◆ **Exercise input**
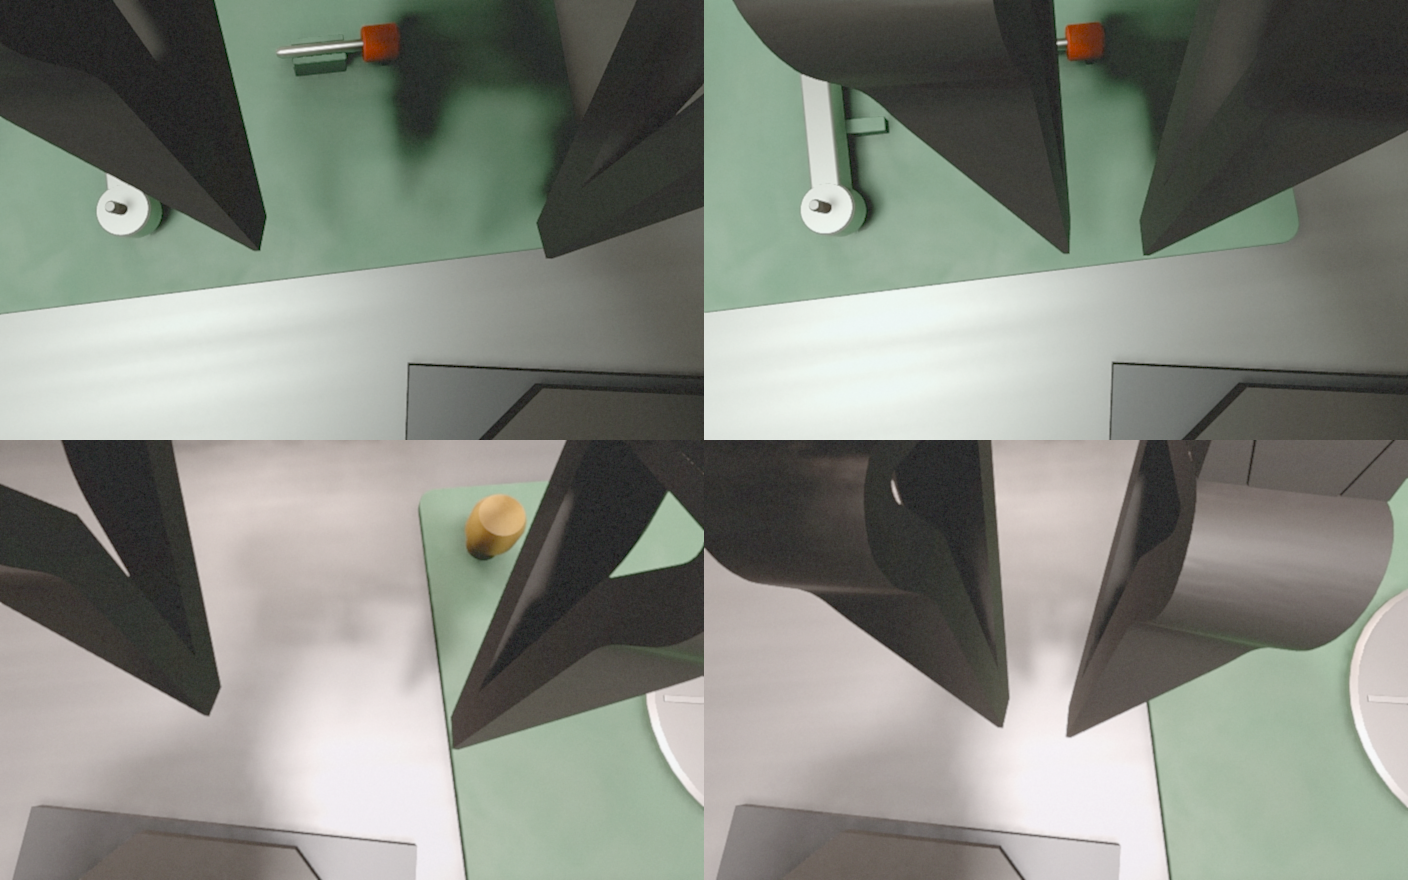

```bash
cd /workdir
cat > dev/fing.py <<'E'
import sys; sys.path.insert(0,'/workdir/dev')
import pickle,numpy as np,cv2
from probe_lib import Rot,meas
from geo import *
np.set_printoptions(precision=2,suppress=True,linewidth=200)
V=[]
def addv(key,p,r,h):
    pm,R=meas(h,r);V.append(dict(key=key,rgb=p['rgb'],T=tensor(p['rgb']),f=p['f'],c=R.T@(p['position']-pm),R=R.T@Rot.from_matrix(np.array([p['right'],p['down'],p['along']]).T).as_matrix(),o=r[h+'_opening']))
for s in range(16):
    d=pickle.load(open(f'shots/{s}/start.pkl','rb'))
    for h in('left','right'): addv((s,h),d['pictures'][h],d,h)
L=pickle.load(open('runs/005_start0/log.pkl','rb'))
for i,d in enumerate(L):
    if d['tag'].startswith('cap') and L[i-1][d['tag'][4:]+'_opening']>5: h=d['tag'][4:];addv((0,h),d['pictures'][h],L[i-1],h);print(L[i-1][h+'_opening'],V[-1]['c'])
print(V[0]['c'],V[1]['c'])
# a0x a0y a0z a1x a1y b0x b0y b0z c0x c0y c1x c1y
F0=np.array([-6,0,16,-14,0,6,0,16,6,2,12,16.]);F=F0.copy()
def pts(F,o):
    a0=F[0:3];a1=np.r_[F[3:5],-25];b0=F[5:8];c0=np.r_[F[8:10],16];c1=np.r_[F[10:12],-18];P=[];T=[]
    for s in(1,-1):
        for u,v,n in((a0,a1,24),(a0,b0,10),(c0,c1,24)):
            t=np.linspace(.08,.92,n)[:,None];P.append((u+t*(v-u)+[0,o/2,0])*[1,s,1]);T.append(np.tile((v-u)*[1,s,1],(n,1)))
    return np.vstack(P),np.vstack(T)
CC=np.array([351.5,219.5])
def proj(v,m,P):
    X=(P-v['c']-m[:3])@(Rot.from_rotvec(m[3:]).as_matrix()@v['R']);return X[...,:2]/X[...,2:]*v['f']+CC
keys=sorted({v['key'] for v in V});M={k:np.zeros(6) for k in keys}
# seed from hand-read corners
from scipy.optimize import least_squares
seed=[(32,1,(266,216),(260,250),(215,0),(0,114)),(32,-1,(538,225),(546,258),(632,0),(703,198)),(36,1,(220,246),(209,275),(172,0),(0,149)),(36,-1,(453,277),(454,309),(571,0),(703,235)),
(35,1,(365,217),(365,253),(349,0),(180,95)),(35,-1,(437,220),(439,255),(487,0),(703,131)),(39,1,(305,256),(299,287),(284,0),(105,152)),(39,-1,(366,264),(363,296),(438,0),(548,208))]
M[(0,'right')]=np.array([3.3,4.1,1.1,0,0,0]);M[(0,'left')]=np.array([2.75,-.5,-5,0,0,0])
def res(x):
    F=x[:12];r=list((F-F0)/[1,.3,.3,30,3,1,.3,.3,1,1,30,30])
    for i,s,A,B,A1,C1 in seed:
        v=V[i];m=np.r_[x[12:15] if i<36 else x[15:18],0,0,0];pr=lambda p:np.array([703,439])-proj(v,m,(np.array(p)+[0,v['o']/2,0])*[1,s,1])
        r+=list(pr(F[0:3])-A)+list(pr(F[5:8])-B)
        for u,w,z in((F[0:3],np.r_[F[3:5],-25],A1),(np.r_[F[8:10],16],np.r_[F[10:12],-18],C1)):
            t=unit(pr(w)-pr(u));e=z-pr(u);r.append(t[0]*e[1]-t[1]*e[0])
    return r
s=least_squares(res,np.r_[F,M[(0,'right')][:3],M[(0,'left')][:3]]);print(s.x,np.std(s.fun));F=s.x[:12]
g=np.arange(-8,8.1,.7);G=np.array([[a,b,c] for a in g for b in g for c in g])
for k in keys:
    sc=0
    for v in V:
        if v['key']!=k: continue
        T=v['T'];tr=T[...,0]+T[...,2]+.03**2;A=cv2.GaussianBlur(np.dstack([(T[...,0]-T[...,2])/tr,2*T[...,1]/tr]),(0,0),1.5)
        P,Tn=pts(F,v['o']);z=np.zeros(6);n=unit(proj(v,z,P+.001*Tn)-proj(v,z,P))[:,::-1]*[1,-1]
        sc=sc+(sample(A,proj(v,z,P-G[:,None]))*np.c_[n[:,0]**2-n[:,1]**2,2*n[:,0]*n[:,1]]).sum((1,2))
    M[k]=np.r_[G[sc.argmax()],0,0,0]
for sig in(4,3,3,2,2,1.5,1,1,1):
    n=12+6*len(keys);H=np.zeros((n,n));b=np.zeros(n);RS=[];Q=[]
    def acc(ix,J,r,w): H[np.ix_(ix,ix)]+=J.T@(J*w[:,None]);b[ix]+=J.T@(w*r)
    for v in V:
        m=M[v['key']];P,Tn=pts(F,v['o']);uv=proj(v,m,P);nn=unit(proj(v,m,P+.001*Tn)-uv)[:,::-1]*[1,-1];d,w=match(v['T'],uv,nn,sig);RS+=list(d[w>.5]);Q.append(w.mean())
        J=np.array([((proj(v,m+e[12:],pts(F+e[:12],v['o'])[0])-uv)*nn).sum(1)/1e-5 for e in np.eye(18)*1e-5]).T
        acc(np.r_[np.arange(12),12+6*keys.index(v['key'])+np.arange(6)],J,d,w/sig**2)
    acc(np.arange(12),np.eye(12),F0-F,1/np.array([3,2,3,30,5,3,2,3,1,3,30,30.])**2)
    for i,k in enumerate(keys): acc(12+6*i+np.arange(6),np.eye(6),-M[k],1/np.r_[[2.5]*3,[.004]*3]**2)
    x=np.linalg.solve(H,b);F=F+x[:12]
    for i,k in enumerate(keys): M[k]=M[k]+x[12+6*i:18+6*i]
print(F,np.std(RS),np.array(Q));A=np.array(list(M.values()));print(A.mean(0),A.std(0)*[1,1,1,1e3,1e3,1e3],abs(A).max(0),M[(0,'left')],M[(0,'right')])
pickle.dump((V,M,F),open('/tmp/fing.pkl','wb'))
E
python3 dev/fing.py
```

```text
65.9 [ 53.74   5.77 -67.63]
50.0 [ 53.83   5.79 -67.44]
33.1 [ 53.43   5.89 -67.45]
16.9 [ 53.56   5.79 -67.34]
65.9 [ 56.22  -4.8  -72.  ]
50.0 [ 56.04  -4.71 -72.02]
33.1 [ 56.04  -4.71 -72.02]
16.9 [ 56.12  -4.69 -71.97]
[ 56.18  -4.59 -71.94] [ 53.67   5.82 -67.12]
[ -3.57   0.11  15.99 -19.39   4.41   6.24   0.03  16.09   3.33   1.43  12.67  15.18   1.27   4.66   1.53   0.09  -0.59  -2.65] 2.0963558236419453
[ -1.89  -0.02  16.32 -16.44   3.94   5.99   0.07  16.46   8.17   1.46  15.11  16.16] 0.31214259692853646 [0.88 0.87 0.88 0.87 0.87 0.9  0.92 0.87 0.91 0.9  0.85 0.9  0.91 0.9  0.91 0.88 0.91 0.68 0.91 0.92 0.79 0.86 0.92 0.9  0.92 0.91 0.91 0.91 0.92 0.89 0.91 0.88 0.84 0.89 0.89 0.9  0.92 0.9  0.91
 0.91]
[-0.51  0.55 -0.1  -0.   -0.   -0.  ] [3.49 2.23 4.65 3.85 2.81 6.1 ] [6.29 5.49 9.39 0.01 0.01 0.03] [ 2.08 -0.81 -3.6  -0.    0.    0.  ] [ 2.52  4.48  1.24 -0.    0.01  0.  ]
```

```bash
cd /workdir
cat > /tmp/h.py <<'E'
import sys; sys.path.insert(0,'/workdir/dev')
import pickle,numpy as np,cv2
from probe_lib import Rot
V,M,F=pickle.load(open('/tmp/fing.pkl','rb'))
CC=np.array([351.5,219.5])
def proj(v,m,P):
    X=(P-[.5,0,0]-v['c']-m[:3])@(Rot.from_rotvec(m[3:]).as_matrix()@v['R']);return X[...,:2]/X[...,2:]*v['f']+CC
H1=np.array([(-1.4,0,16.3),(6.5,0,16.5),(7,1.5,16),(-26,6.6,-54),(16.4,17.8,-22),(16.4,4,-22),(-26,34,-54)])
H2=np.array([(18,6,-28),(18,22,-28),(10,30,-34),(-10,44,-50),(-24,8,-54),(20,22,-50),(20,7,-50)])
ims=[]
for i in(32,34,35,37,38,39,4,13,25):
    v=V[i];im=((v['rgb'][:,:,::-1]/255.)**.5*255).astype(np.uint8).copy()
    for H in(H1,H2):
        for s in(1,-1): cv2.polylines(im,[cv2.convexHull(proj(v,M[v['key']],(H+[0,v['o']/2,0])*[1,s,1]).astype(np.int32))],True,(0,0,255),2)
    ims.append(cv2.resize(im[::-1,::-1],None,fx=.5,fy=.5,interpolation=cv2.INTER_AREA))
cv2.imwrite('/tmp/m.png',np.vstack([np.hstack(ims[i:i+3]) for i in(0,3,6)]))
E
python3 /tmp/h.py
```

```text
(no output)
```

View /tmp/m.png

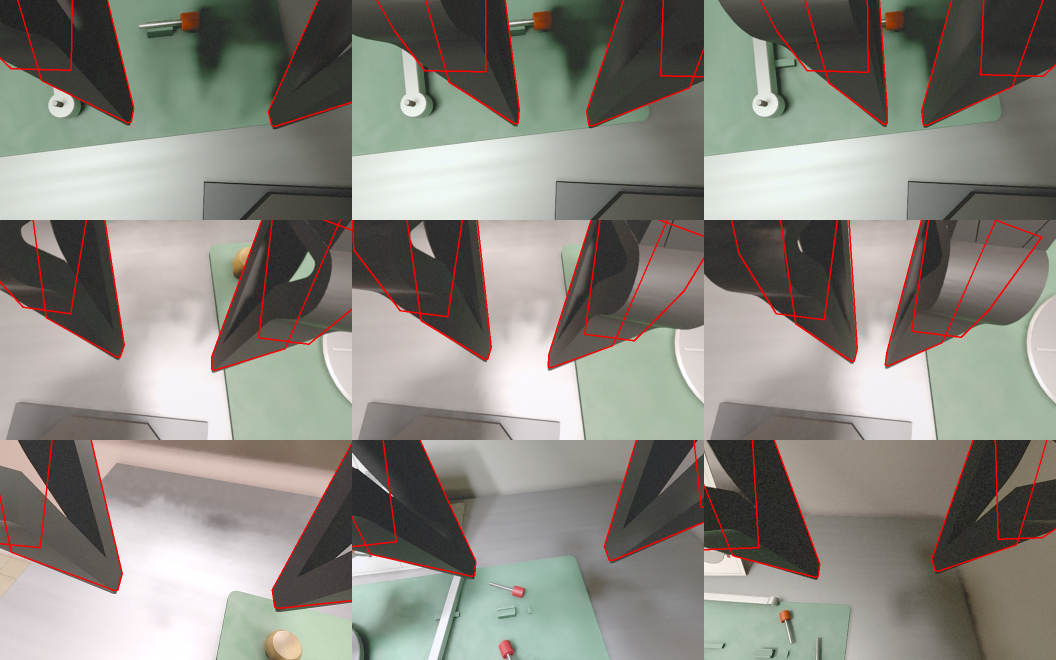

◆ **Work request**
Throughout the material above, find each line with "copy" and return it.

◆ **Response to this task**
F0=np.array([-6,0,16,-14,0,6,0,16,6,2,12,16.]);F=F0.copy()
    v=V[i];im=((v['rgb'][:,:,::-1]/255.)**.5*255).astype(np.uint8).copy()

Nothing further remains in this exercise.